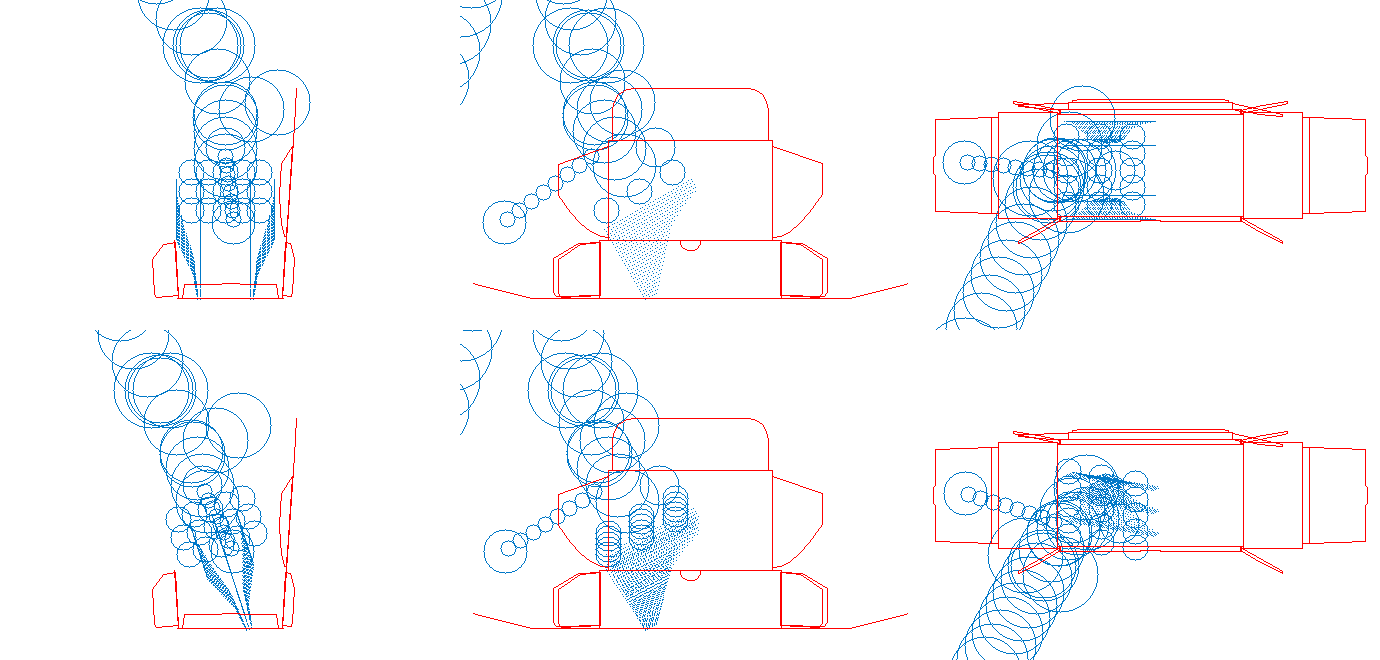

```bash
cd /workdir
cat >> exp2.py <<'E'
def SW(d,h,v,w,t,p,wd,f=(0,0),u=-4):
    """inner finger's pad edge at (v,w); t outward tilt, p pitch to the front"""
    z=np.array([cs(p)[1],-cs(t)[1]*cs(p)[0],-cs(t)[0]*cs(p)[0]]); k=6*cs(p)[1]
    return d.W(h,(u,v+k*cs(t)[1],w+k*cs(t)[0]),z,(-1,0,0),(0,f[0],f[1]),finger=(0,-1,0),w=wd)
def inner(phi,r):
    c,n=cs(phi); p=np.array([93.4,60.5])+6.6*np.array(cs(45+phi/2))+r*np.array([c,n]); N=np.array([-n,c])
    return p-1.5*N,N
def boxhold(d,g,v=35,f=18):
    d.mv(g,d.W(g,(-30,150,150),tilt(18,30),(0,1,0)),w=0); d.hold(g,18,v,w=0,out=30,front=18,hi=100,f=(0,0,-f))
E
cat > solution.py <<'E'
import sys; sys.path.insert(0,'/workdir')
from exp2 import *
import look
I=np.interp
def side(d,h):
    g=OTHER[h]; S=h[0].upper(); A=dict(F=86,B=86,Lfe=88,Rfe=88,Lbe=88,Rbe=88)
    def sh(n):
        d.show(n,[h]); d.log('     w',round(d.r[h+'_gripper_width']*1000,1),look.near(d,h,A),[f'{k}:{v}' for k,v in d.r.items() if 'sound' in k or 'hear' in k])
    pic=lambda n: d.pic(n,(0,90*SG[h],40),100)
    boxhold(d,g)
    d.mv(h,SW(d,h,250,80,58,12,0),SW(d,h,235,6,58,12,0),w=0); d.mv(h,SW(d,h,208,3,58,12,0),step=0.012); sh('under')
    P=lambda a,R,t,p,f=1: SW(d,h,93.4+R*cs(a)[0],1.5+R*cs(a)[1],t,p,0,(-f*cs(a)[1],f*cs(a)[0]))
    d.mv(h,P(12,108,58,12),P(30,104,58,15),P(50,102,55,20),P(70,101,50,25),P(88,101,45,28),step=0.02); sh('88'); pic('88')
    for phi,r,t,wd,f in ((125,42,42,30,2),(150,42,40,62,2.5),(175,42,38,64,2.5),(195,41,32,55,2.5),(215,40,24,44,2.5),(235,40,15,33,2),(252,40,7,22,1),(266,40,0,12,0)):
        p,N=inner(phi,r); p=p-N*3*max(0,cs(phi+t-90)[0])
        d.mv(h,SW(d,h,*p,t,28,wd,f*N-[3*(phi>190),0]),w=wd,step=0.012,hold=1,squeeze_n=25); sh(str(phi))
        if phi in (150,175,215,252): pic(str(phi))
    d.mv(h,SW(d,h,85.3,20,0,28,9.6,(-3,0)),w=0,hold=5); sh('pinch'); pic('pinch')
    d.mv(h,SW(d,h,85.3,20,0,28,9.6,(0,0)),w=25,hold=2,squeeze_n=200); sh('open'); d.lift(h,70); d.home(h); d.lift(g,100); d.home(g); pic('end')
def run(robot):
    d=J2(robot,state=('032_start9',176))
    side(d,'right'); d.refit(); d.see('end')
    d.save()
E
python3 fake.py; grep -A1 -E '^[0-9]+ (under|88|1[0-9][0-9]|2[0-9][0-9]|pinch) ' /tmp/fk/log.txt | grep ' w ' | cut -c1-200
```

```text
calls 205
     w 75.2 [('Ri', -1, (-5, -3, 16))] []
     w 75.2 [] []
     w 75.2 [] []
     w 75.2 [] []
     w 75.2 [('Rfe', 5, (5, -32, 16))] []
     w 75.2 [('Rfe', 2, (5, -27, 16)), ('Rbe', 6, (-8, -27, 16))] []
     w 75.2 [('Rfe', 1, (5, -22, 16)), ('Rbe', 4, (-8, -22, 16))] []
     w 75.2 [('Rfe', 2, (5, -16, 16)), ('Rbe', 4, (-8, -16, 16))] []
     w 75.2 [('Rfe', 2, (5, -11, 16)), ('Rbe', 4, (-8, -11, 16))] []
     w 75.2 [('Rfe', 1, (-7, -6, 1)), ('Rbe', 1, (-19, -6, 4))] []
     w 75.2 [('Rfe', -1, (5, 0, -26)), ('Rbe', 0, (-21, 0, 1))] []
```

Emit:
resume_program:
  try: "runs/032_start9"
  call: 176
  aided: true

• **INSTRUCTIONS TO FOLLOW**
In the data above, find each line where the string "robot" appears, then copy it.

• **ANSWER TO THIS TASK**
def run(robot):
    d=J2(robot,state=('032_start9',176))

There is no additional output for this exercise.